PHLPP2 regulates cellular survival and proliferation, partially by regulating Akt. PHLPP2 overexpression increases apoptosis in cancer cell lines under low serum conditions; this effect is partially blocked by overexpressing an Akt mutant that is resistant to dephosphorylation by PHLPP. Conversely, siRNA-mediated knockdown of PHLPP2 decreases basal and etoposide-stimulated apoptosis and increases cellular proliferation.
PHLPP2 may also be involved in cAMP signaling to Akt. PHLPP2 binds adenylyl cyclase type 6 in cardiac myocytes, and treatments that raise cAMP levels decrease Akt HM phosphorylation, possibly through activation of PHLPP.

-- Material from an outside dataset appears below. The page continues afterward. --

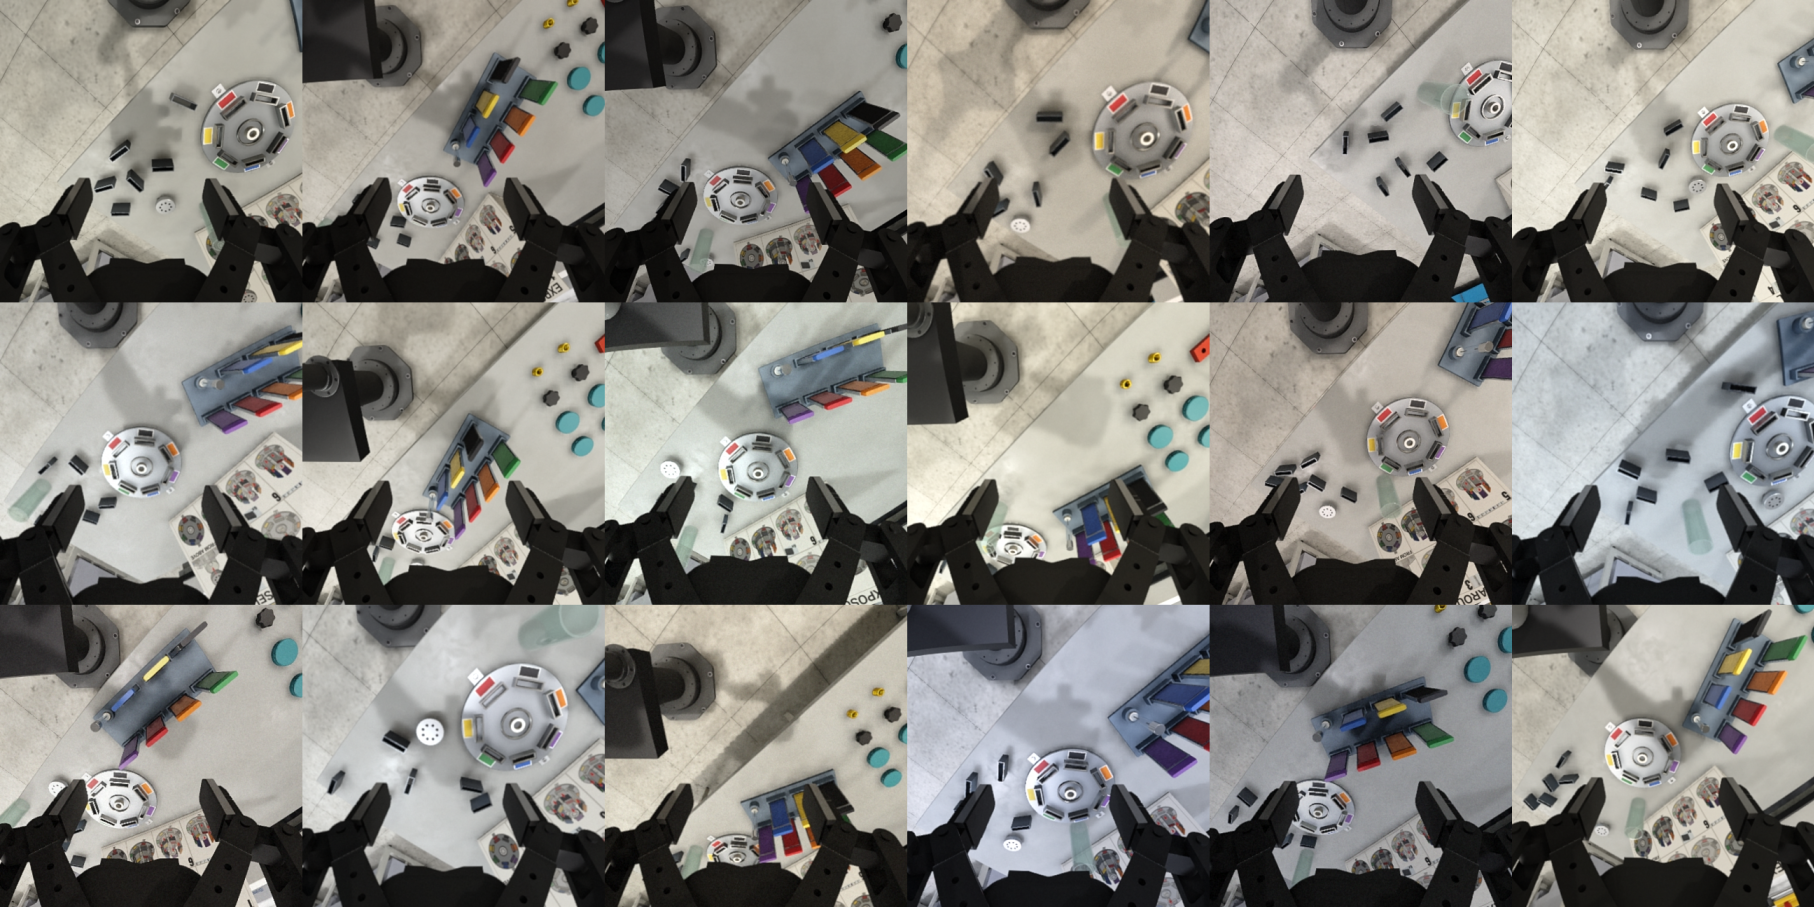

The L1016S variant of PHLPP2 may be involved in breast cancer. Although most breast cancer cell lines are homozygous for the Leucine allele, some are homozygous for the Serine allele. In addition, the normal breast cell line Hs578Bst is heterozygous (Leu/Ser) at position 1016, while its pair-matched tumor cell line Hs578t has only the Serine allele, suggesting that the gene has undergone loss of heterozygosity in this tumor. Similar results were obtained upon comparing normal and tumor tissues from breast cancer patients who are heterozygous at position 1016. High-grade breast tumors from some of these patients exhibited loss of the Leucine allele, but no tumors exhibited loss of the Serine allele. Further characterization of the L1016S mutant has revealed that its phosphatase activity (as measured by activity toward Akt) and its ability to promote apoptosis are defective. Moreover, siRNA-mediated knockdown of PHLPP2 in Ser/Ser breast cancer cell lines has no effect on Akt phosphorylation or PKCalpha levels, while knocking down PHLPP2 in cell lines with at least one Leucine allele increases Akt phosphorylation and PKCalpha levels. All in all, the data indicate that the version of PHLPP2 with Serine at position 1016 is less functional towards Akt and PKC than the wildtype version, and that loss of the wildtype allele in heterozygous (Leu/Ser) breast cancer patients may be involved in the progression of breast cancer.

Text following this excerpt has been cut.